I’ve been watching liquid-cooled battery packs go from niche to default in commercial storage. This one, built in 4th Floor, Yanhua Building, Jianshe North Street, Qiaodong District, Shijiazhuang City, Hebei Province, China, is a good example of why: it leans into safety, tight thermal control, and real-world durability. Many customers tell me they’re done with thermal drift and fan noise; liquid systems just run steadier, especially outdoors.
Data centers, EV fast-charging hubs, and solar-plus-storage sites are pushing higher C-rates and denser footprints. Air-cooling struggles above 35–40°C ambient; liquid loops hold cell ΔT to a few degrees, which keeps LFP chemistry happier and extends cycle life. The 1P52S&1P104S Liquid-Cooled Energy Storage Pack sits right in that sweet spot—industrial without being overengineered.
| Parameter | 1P52S (LFP) | 1P104S (LFP) |
|---|---|---|
| Nominal voltage | ≈ 166.4 V (52 × 3.2 V) | ≈ 332.8 V (104 × 3.2 V) |
| Energy (typical) | ≈ 35–55 kWh (cell 210–314 Ah) | ≈ 70–110 kWh (cell 210–314 Ah) |
| Cooling | Liquid loop, plate cooling; 30–40% glycol-water; ΔT in pack ≤ 5–8°C at 0.5C (lab), real-world may vary | |
| Operating temperature | Charge: 0–55°C; Discharge: -20–55°C (with pre-heat) | |
| Protection/BMS | OCP, OVP/UVP, OTP, active/passive balancing, CAN/RS485/Modbus | |
| Certifications (typical) | UN 38.3 transport tested; designed to meet IEC 62619, UL 1973; fire testing per UL 9540A at system level [1][2][3] | |
Materials: high-energy-density LFP prismatic cells, aluminum liquid-cooling plates, flame-retardant enclosure, silicone thermal pads, automotive-grade wiring and connectors.
Methods: laser tab welding; torque-controlled busbar assembly; helium or pressure decay leak testing on coolant loop; conformal coating on PCBs; enclosure sealing to IP55–IP65 (project-specific).
Testing standards: cell/pack characterization at 0.5C–1C; capacity retention >80% after ≈6000–8000 cycles @ 25°C, 80% DoD (typical LFP); functional tests for BMS comms; HV isolation ≥ 500 V DC per IEC guidance. Service life often quoted 10–15 years in C&I duty, longer in milder climates.

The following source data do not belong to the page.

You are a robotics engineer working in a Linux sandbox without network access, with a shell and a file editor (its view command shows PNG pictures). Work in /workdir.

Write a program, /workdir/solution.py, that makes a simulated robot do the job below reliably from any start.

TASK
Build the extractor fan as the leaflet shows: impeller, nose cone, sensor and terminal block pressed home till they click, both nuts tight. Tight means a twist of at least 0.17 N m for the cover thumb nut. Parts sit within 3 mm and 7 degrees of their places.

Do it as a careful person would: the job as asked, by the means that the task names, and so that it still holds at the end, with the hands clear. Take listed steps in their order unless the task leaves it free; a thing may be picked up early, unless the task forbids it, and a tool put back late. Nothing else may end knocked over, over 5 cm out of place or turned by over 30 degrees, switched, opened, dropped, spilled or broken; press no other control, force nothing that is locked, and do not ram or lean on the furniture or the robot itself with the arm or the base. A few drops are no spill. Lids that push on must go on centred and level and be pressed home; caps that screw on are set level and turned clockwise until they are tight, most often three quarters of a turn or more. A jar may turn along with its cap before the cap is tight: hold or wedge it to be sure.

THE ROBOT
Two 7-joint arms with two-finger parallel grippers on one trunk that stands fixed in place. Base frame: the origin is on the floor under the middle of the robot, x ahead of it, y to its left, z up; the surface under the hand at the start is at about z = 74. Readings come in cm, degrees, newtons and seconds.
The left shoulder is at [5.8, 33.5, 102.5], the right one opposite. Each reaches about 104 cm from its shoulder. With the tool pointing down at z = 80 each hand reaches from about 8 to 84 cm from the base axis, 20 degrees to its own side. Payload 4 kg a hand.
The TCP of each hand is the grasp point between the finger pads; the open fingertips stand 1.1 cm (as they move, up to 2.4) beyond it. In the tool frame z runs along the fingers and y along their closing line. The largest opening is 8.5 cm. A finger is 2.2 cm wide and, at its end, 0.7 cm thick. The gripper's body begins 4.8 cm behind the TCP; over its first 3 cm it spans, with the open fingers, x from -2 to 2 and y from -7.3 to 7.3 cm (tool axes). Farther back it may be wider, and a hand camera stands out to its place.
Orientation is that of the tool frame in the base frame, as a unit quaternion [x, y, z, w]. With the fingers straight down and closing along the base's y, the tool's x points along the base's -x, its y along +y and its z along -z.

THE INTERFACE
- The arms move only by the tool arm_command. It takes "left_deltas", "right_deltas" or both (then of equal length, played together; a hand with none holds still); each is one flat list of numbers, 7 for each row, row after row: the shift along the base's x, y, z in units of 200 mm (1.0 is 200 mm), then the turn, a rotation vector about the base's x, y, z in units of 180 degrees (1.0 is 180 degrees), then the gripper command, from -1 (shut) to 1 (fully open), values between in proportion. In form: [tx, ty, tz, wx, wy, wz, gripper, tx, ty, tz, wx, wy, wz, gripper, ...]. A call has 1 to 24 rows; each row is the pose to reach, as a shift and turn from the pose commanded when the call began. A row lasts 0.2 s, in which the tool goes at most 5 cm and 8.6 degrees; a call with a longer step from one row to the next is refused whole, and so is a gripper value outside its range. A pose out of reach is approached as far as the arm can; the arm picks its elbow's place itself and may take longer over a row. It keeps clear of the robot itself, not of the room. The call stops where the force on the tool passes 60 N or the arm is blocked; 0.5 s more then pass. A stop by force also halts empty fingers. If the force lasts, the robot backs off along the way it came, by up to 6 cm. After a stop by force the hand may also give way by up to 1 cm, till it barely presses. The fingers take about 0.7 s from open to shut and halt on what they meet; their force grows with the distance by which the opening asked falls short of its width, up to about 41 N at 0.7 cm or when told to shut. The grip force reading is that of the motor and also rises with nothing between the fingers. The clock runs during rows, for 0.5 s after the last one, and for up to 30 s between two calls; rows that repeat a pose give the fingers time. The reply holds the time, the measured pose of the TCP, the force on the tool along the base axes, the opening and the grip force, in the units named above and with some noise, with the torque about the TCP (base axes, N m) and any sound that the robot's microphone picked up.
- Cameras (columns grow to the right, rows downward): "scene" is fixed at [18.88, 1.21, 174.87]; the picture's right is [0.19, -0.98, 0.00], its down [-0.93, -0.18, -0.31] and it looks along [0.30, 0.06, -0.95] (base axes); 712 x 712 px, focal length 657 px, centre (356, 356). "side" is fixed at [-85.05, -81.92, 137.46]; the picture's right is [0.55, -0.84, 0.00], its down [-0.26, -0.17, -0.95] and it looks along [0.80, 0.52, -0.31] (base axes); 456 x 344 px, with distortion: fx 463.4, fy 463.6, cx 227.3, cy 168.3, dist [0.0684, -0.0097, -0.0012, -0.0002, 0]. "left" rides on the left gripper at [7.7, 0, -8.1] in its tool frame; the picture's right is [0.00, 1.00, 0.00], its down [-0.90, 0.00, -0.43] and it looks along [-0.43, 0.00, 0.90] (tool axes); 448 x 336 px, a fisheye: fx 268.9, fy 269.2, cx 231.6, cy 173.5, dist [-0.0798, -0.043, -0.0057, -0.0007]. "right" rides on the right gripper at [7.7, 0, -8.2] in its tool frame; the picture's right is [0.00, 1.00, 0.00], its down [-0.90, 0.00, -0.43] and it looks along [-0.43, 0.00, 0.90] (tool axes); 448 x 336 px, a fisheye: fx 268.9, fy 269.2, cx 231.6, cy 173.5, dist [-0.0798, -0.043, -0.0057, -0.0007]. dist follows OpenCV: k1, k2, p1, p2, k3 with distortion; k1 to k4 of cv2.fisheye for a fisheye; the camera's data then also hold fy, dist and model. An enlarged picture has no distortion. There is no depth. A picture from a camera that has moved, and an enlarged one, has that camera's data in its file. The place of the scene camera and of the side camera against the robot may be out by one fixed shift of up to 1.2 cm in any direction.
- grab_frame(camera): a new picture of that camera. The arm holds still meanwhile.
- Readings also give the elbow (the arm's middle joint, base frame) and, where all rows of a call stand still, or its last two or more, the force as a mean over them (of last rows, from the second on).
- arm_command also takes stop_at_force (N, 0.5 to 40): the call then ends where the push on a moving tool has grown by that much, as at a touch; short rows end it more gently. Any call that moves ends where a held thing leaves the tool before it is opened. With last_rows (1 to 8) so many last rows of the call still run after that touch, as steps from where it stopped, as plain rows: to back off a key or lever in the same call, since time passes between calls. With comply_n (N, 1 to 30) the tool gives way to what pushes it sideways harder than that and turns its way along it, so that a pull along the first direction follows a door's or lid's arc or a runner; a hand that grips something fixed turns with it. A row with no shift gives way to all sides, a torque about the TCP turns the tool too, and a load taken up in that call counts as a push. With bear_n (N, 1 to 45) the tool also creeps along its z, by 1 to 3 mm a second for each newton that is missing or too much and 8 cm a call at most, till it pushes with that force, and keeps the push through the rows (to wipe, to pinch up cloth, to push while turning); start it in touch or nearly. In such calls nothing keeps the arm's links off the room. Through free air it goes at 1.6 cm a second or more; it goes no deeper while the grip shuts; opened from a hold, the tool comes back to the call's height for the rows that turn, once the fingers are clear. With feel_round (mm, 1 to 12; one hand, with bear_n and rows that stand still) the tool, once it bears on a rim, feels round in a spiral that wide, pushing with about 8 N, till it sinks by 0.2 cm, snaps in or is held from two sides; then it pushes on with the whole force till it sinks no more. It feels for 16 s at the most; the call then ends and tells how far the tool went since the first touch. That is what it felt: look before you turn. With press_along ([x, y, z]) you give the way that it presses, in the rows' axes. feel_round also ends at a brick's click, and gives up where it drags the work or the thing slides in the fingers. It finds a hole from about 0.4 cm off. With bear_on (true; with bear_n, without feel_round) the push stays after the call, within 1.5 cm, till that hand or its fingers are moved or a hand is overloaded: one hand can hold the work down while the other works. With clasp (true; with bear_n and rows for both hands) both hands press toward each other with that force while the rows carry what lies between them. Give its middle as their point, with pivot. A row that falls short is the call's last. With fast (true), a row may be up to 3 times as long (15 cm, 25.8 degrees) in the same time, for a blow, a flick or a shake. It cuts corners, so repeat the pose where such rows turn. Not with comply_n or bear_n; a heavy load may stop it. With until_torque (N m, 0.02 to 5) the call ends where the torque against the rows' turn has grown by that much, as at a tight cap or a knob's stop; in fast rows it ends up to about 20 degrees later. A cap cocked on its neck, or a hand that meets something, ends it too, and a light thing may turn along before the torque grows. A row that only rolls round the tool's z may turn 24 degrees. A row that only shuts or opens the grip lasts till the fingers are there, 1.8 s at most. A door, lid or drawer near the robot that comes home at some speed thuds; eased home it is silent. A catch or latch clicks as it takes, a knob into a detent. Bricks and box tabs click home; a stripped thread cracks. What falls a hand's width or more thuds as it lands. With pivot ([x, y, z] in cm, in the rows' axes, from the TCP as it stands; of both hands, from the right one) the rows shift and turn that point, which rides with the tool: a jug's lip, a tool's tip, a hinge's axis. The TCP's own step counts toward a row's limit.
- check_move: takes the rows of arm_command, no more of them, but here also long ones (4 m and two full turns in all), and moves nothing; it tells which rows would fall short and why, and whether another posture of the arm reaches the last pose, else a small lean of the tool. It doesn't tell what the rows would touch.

In a Hebei industrial park, a cluster of four 1P52S&1P104S Liquid-Cooled Energy Storage Pack units paired with 800 kW PV cut summer demand charges by ≈18% (utility bills tell the story). A facilities manager told me, “Noise dropped, alarms dropped; maintenance is mainly coolant checks.” Another integrator liked the tight cell temperature spread—“We saw 4–6°C ΔT at 0.6C discharge on a 36°C day.” Anecdotal, yes, but consistent with lab data.
| Vendor | Cooling | Certs (typical) | Cycle life (claim) | Lead time |
|---|---|---|---|---|
| This product | Liquid plates | UN38.3, IEC 62619/UL 1973 design basis, UL 9540A (system) | ≈6000–8000 @80% DoD | Around 6–10 weeks |
| Vendor A (air-cooled) | Forced air | UN38.3, IEC 62619 | ≈4000–6000 | 4–8 weeks |
| Vendor B (liquid) | Liquid + chiller | UN38.3, UL 1973, UL 9540A | ≈6000–9000 | 10–14 weeks |
Options usually include cell Ah selection, coolant type (freeze point), CAN mapping to inverters (Sungrow, SMA, Huawei, etc.), enclosure IP rating, fire detection ports, and rack stacking. For grid-tied systems, spec it alongside containerized PCS and ensure site-level UL 9540A test data aligns with local AHJ requirements—saves time later.